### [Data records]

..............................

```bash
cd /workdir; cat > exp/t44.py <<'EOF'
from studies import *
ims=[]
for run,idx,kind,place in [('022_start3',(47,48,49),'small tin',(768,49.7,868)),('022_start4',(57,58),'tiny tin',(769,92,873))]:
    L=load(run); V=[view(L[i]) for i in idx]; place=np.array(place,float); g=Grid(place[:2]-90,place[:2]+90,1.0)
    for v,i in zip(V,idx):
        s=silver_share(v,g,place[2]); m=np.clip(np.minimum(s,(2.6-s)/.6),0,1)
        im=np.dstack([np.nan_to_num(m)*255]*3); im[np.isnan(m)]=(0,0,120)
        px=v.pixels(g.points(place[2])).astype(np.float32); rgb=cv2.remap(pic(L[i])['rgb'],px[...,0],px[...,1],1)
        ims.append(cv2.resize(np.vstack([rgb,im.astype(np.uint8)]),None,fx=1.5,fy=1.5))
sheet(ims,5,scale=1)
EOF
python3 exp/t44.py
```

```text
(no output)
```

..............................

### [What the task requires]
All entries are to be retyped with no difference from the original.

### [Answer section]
```bash
cd /workdir; cat > exp/t44.py <<'EOF'
from studies import *
ims=[]
for run,idx,kind,place in [('022_start3',(47,48,49),'small tin',(768,49.7,868)),('022_start4',(57,58),'tiny tin',(769,92,873))]:
    L=load(run); V=[view(L[i]) for i in idx]; place=np.array(place,float); g=Grid(place[:2]-90,place[:2]+90,1.0)
    for v,i in zip(V,idx):
        s=silver_share(v,g,place[2]); m=np.clip(np.minimum(s,(2.6-s)/.6),0,1)
        im=np.dstack([np.nan_to_num(m)*255]*3); im[np.isnan(m)]=(0,0,120)
        px=v.pixels(g.points(place[2])).astype(np.float32); rgb=cv2.remap(pic(L[i])['rgb'],px[...,0],px[...,1],1)
        ims.append(cv2.resize(np.vstack([rgb,im.astype(np.uint8)]),None,fx=1.5,fy=1.5))
sheet(ims,5,scale=1)
EOF
python3 exp/t44.py
```

```text
(no output)
```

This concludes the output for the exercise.